Posted in Bootleg Theater on May 20th, 2015 by H.P. Taskmaster

wino wednesday

As for how Scott “Wino” Weinrich came to front Bedemon at the Psycho California fest this past weekend, that — as one might expect coming from the doom outfit who are rightly considered legends despite never having played live before — is something of a long story. Bedemon‘s collection of rare tracks and demos, Child of Darkness, was reissued earlier this year by Relapse, and I guess that’s as good a place as any to start while the band fills in on the rest:

BEDEMON has never performed a single show, ever, with any line-up. When discussion of possibly appearing at Psycho California first came up in November, we were honored. As the months have passed though, determining who would be in the band has proven to be a real challenge on many levels for many reasons. Ultimately, due to prior commitments, neither long-time member bassist Mike Matthews nor current BEDEMON vocalist Craig Junghandel will be able to participate at the Psycho California show. There was some talk about possibly having PENTAGRAM vocalist Bobby Liebling do the set, having appeared on the 70s songs contained on their Child of Darkness: From the Original Master Tapes release which has just been reissued by Relapse Records in both CD and vinyl form, but in the end it was felt that his focus needed to be on PENTAGRAM, who are also appearing at Psycho California and additionally are currently finishing up a new studio album for release later this year.
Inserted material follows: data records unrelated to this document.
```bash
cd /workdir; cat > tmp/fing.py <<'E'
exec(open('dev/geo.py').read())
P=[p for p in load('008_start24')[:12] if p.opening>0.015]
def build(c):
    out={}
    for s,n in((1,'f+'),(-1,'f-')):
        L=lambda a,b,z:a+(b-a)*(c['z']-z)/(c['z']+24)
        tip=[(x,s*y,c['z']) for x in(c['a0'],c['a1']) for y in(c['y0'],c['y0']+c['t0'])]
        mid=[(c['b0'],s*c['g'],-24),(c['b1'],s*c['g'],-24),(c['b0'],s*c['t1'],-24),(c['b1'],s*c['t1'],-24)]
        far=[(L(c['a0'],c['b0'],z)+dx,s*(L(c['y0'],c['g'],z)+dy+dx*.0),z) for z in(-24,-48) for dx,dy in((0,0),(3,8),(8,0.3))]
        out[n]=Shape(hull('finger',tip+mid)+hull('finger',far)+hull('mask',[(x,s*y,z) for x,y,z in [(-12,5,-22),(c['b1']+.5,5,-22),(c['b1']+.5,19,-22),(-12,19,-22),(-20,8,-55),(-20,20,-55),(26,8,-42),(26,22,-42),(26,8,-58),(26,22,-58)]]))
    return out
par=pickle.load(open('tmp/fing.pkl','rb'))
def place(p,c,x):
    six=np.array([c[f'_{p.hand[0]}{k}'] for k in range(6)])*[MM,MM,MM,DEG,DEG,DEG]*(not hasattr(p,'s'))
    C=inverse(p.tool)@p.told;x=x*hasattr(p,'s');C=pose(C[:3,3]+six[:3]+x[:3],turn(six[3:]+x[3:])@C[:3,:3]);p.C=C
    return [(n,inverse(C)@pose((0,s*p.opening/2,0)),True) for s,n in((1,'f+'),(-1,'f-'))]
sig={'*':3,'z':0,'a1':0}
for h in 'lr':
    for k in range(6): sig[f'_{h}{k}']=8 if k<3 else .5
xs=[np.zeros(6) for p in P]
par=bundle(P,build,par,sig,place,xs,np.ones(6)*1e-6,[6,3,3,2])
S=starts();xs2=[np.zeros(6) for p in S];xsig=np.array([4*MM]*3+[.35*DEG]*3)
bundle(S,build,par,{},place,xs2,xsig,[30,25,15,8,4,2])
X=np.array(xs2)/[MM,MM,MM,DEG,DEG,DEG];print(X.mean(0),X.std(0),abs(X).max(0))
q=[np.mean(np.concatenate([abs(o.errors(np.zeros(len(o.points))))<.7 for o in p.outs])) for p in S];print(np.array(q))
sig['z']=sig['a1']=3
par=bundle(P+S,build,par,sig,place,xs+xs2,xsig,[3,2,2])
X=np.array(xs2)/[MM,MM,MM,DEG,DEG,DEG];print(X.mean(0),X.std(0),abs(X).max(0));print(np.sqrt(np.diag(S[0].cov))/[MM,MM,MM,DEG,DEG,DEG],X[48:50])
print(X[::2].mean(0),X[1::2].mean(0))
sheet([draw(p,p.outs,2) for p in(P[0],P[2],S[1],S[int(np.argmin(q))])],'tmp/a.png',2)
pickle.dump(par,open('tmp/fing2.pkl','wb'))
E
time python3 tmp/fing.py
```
Yet despite these seemingly insurmountable setbacks, you can’t kill BEDEMON that easily and doomed you will be, Psycho California, as Greg Mayne of PENTAGRAM’s classic 70s line-up will be appearing on bass. Mayne also has BEDEMON ties himself, as he was in the line-up that recorded the 1986 BEDEMON sessions after Mike had moved to Washington state. This will be the first time Mayne and O’Keefe have appeared on stage together in nearly 40 years.

And speaking of Geof O’Keefe, better-known as the drummer for the 70s PENTAGRAM who recorded the original studio versions of “Forever My Queen,” “Be Forewarned,” “Last Days Here” and others, at this show he’ll be playing guitar.

“People not familiar with the early beginning of PENTAGRAM might not realize that when Bobby and I put the band together back in the fall of 1971,” says O’Keefe, “I was originally the guitarist for the first two versions of the band. I’ve actually been playing guitar longer than drums. Not only is this the first time I’ll be playing guitar live on stage but it’s the first time I’ve stepped on a stage in 30 years. I couldn’t be more excited and appreciative to be part of this special and historic experience!”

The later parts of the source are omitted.